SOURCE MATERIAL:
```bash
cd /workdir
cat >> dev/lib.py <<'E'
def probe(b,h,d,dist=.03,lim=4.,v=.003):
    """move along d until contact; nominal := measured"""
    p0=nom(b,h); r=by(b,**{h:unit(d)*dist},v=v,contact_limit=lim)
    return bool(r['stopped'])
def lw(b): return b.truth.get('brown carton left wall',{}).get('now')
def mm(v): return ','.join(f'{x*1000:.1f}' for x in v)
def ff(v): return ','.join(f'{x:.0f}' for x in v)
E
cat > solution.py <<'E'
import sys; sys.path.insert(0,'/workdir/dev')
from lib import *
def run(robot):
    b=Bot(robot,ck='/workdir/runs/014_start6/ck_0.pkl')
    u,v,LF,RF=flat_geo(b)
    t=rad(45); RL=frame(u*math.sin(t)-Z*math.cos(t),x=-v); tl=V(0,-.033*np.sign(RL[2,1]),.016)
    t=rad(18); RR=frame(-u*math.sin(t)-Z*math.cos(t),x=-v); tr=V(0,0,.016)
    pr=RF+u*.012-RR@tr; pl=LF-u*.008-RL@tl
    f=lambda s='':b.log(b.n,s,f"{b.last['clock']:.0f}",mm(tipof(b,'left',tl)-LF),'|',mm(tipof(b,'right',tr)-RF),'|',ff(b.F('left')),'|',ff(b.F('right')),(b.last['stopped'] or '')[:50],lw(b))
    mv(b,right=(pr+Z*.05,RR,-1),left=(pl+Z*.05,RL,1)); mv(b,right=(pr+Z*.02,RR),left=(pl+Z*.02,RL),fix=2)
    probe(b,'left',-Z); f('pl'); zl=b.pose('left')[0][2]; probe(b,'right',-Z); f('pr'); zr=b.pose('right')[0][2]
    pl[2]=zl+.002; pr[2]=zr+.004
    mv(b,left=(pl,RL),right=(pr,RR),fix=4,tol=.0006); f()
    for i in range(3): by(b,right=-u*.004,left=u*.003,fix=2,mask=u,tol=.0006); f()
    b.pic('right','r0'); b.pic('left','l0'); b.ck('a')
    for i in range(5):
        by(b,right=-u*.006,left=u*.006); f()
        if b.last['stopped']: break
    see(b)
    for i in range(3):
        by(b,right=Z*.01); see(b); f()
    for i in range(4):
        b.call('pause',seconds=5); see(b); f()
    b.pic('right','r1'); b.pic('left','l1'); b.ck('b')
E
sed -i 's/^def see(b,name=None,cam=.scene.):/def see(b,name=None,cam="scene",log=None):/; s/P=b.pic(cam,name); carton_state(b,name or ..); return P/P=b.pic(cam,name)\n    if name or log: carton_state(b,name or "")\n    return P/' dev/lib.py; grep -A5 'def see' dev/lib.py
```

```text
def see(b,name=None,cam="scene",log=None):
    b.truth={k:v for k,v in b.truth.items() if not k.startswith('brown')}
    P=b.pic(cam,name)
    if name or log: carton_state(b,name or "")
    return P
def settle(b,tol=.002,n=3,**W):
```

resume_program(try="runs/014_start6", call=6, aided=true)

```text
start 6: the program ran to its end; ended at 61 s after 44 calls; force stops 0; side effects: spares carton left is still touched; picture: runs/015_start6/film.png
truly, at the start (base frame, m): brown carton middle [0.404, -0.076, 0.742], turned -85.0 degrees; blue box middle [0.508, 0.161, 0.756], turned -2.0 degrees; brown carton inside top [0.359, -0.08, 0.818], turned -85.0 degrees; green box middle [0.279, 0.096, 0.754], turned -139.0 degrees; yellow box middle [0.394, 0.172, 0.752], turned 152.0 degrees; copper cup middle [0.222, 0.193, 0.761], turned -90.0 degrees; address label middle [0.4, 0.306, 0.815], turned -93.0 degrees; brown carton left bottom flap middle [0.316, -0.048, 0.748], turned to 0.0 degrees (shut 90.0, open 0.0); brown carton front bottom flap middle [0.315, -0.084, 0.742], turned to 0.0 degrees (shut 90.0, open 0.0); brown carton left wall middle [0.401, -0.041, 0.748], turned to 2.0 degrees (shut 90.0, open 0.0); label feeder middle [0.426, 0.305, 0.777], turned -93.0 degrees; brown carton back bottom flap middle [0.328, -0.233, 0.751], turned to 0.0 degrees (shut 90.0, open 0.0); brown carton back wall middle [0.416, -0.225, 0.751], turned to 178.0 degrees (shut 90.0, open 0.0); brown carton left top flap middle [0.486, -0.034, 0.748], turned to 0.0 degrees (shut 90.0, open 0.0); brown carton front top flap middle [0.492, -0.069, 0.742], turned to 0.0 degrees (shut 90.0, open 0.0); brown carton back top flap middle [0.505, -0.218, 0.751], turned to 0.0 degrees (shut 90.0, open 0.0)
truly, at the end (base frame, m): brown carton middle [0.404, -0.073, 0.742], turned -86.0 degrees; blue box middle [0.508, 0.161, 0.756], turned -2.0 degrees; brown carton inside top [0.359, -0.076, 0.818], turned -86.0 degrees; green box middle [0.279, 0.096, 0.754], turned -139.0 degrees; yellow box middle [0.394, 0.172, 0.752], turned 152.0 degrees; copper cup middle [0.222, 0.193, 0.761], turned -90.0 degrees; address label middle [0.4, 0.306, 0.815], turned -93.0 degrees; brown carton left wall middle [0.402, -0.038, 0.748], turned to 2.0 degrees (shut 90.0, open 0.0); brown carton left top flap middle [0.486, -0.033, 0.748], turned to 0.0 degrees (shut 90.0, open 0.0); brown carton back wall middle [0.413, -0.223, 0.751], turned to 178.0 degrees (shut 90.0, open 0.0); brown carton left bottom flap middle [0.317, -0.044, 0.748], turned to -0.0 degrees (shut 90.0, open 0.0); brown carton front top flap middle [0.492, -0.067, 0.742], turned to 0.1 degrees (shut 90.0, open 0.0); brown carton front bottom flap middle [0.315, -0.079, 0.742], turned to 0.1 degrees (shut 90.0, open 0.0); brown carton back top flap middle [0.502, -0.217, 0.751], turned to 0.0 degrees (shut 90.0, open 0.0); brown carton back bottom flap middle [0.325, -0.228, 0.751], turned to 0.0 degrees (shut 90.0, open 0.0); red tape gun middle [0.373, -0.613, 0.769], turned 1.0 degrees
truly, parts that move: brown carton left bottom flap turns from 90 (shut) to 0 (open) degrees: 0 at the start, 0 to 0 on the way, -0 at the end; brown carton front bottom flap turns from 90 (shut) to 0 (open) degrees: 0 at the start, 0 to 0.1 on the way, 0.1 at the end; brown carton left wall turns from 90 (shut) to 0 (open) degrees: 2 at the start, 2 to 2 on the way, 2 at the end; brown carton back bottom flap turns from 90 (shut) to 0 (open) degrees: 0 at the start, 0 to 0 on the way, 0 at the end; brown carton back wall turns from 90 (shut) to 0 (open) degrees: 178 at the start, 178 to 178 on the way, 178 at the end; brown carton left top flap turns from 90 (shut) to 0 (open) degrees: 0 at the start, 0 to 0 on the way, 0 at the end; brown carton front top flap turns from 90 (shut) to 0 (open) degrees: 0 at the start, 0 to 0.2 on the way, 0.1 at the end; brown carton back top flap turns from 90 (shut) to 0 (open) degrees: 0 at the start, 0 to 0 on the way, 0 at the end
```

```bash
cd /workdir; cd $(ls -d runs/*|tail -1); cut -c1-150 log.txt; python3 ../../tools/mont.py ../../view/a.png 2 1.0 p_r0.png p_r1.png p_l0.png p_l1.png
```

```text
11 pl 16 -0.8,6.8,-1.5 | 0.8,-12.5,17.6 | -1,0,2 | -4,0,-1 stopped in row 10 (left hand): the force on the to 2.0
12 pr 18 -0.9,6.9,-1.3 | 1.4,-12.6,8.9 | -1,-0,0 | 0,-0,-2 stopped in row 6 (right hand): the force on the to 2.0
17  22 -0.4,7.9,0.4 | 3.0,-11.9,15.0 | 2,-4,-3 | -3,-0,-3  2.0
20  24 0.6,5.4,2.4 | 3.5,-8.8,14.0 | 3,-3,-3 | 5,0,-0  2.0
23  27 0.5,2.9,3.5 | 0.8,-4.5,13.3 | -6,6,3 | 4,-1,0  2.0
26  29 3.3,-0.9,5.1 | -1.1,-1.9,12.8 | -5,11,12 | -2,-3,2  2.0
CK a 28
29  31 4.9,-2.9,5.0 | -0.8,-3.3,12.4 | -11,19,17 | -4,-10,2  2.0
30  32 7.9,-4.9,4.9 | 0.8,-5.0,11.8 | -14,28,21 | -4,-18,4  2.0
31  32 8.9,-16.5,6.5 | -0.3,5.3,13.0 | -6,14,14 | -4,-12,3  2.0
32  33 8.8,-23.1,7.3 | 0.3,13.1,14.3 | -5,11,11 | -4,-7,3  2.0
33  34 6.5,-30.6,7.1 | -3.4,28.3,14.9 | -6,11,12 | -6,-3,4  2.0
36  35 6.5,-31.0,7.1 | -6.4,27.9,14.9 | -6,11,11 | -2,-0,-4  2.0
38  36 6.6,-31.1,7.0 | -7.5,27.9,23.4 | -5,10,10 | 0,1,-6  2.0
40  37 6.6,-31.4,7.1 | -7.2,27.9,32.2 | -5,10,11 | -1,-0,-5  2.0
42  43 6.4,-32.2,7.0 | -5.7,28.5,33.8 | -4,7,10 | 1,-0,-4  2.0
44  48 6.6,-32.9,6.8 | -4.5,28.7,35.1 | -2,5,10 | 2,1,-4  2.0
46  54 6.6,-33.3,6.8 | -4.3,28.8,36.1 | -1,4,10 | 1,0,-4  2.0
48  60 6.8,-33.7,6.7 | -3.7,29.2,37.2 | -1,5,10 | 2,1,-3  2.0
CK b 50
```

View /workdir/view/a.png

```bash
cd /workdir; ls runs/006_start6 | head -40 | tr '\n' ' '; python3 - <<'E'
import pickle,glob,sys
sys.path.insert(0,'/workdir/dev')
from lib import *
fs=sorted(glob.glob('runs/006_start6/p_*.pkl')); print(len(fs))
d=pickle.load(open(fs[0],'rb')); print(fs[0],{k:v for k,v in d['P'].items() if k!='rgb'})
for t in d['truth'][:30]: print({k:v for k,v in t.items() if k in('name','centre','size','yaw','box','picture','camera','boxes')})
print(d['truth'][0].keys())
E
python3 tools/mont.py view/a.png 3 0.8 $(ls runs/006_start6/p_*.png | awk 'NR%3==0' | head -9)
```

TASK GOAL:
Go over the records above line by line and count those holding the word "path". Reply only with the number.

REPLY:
2